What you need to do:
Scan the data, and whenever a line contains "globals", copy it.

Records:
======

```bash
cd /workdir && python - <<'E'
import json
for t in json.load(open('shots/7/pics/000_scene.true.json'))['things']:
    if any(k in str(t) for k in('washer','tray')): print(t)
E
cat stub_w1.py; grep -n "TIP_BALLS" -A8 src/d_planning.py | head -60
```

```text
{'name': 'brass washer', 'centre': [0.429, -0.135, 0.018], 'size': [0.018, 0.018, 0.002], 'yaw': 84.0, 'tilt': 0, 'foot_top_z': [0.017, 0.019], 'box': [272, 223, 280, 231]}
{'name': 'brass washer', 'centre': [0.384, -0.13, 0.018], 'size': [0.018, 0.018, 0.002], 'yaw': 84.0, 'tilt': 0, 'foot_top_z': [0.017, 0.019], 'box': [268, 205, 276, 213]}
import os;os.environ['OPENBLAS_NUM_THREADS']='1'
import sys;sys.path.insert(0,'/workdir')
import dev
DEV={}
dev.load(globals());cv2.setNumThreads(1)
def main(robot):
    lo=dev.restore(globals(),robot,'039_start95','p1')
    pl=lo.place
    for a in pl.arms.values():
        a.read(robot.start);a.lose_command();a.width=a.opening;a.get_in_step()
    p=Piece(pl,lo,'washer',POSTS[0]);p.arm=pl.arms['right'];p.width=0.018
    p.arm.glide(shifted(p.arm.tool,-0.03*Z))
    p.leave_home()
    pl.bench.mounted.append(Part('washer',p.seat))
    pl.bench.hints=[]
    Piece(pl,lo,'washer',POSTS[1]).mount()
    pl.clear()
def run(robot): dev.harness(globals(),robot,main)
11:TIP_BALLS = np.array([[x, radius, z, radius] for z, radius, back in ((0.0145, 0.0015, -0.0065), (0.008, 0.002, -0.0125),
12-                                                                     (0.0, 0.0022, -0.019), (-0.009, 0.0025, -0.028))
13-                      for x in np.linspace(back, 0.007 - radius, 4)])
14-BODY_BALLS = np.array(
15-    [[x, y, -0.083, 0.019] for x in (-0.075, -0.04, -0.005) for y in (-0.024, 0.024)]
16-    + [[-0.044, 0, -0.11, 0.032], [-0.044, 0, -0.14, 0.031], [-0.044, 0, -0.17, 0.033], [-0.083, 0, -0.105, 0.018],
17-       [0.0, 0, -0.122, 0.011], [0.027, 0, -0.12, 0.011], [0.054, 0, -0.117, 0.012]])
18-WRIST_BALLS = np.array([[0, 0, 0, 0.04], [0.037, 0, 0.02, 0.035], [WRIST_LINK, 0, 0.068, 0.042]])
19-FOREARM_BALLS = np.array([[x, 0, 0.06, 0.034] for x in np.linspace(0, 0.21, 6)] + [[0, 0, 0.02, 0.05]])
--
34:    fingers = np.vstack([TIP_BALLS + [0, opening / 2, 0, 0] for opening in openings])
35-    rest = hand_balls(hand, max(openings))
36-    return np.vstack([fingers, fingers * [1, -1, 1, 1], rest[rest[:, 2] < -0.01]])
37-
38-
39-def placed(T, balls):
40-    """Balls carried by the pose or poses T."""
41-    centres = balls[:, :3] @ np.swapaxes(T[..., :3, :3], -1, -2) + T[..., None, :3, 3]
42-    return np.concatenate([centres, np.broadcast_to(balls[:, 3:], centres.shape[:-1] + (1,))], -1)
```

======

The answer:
dev.load(globals());cv2.setNumThreads(1)
    lo=dev.restore(globals(),robot,'039_start95','p1')
def run(robot): dev.harness(globals(),robot,main)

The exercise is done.